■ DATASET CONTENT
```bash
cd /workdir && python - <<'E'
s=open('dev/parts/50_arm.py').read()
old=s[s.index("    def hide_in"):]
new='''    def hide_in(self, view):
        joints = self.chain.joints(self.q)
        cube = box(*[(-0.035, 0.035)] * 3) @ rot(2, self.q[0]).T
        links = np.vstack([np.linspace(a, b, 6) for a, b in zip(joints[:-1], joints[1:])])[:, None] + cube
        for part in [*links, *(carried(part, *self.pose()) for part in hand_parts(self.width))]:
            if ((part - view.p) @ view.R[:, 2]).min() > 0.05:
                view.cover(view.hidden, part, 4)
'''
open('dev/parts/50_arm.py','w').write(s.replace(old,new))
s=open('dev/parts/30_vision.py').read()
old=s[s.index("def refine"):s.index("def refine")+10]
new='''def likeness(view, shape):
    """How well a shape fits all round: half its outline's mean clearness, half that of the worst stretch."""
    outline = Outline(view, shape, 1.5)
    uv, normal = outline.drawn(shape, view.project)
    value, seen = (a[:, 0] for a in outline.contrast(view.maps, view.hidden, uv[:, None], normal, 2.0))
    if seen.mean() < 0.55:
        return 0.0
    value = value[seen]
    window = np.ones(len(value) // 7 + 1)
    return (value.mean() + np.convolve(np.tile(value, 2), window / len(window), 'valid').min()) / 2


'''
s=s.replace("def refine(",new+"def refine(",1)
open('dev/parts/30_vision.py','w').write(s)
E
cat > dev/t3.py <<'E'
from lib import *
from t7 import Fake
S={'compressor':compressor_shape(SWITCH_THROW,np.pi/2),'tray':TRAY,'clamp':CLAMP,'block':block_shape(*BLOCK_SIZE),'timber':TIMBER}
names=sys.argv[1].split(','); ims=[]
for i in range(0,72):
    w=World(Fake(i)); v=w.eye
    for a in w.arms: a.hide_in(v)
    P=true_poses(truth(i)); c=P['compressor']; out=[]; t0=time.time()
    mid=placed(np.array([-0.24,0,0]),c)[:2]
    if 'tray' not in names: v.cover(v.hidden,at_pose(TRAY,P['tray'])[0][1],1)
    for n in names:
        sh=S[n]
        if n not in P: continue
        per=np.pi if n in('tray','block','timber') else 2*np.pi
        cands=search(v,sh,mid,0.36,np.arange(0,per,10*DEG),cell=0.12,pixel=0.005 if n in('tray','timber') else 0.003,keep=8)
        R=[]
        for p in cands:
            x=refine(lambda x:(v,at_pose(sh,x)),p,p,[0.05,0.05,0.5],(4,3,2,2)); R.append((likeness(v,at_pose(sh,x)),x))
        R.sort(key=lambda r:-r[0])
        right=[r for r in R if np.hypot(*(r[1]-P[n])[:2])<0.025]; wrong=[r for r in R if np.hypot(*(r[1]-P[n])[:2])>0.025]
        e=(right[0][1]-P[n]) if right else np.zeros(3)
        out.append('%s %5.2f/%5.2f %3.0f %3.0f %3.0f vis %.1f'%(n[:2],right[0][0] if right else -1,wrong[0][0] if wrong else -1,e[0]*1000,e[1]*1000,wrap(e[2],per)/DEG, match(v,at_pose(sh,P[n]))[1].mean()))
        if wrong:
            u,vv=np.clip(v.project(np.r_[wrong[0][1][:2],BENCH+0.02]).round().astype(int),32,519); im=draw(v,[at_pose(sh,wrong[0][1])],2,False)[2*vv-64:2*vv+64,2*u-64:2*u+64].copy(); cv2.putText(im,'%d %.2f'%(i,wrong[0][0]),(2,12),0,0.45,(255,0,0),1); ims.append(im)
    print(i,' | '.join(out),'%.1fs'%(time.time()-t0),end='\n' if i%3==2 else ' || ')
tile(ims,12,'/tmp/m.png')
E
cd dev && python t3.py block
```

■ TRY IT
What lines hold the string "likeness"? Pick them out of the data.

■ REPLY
new='''def likeness(view, shape):
            x=refine(lambda x:(v,at_pose(sh,x)),p,p,[0.05,0.05,0.5],(4,3,2,2)); R.append((likeness(v,at_pose(sh,x)),x))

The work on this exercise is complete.